Mecistocephalus marcusensis

Scientific classification
- Kingdom: Animalia
- Phylum: Arthropoda
- Subphylum: Myriapoda
- Class: Chilopoda
- Order: Geophilomorpha
- Family: Mecistocephalidae
- Genus: Mecistocephalus
- Species: M. marcusensis
- Binomial name: Mecistocephalus marcusensis Miyoshi, 1953

= Mecistocephalus marcusensis =

- Genus: Mecistocephalus
- Species: marcusensis
- Authority: Miyoshi, 1953

Species of centipede

Mecistocephalus marcusensis is a species of soil centipede in the family Mecistocephalidae. This centipede is found on Minamitorishima, also known as Marcus Island, a small and isolated Japanese atoll in the northwestern Pacific Ocean. This species features 49 pairs of legs and can reach about 26 mm in length.
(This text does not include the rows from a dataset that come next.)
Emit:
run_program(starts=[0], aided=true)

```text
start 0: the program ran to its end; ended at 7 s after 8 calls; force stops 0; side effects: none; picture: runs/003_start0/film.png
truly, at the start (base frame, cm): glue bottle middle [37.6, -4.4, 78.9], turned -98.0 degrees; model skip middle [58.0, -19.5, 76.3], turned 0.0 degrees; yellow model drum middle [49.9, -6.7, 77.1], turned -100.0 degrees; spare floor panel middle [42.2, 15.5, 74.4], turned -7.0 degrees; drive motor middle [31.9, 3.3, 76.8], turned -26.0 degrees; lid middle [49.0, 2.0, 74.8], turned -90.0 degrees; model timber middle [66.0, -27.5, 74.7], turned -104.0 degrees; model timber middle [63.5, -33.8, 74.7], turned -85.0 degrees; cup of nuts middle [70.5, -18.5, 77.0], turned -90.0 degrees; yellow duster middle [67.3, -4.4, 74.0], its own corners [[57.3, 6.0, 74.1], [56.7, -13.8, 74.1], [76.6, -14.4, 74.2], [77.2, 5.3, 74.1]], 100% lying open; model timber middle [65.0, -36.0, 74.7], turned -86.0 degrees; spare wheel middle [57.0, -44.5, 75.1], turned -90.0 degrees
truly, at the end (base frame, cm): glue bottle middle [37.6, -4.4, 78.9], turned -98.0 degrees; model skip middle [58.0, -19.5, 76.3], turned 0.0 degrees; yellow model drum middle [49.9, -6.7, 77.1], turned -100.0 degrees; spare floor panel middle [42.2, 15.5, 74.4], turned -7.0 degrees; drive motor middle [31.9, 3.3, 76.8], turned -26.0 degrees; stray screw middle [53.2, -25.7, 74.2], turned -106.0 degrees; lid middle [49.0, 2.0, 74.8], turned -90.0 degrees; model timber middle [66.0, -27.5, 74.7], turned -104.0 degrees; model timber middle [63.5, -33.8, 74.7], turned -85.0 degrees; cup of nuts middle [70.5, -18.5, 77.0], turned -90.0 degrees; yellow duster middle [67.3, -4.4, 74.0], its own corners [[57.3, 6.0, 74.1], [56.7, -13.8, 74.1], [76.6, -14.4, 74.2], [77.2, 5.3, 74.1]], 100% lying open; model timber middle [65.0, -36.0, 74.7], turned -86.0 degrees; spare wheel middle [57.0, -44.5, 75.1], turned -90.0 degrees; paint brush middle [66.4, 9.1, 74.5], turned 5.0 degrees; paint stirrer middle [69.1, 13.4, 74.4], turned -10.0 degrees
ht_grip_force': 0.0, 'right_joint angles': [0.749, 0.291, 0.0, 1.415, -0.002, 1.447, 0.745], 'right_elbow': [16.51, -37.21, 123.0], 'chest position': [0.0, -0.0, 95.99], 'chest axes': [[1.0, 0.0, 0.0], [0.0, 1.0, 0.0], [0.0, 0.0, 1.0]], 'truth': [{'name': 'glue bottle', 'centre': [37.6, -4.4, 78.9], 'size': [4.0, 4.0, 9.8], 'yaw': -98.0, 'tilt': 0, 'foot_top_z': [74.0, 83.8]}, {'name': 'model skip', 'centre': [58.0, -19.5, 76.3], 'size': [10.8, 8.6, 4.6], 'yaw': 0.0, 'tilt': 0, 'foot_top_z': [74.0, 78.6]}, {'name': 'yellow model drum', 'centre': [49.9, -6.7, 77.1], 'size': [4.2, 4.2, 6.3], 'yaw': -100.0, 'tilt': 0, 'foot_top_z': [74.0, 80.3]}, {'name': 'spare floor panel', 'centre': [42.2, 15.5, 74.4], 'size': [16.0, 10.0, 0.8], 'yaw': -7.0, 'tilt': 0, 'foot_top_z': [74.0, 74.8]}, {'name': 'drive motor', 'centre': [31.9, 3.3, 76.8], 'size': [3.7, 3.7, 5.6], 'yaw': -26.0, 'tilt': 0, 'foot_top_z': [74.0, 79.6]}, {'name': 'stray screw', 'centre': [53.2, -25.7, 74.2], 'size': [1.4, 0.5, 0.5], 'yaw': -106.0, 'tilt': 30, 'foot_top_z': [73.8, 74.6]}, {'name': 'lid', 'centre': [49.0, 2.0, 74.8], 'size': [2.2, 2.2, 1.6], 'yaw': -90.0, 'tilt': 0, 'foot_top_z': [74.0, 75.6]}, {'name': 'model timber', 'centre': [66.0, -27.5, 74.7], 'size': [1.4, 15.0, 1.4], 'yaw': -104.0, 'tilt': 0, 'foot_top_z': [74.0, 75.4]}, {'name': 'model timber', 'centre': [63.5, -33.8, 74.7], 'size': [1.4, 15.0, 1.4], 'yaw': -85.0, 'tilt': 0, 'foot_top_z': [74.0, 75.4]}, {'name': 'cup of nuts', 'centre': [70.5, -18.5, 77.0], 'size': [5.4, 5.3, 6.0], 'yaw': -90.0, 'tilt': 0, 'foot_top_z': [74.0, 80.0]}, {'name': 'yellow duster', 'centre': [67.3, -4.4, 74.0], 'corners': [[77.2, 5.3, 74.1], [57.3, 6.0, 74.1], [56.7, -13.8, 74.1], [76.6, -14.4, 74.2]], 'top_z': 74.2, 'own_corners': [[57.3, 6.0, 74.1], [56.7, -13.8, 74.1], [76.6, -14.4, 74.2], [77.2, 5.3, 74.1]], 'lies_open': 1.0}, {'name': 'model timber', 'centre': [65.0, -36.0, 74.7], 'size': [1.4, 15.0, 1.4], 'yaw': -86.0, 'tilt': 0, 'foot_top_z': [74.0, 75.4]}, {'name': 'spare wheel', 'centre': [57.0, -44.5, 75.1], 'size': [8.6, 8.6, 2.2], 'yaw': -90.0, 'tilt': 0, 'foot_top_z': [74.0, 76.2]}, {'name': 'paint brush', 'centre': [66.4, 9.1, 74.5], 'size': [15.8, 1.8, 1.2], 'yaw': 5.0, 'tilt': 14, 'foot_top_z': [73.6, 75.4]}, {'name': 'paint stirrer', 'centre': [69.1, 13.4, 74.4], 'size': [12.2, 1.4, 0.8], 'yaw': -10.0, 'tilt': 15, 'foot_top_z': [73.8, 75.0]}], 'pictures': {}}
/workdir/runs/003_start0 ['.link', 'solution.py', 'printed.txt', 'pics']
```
==Discovery and distribution==
This species was first described in 1953 by Japanese myriapodologist Yasunori Miyoshi. He based the original description of this species on type material found on the island of Minamitorishima. This species is known only from this island.

==Description==
This species features 49 leg pairs and can reach about 26 mm in length. The body is yellow, but the head is orange. The dorsal plate on the head is almost twice as long as wide and features two short grooves on the posterior part. The clypeus features a transverse row of about six bristles. The middle of the labrum is shaped like a wedge. The mandibles feature about six lamellae, with four teeth on the first lamella and 10 to 20 teeth on a middle lamella. The first pair of legs are less than half as long as the second pair. The ridge on the sternites is forked at the anterior end, with the two branches forming an obtuse angle. The basal element of each of the ultimate legs features 18 small pores.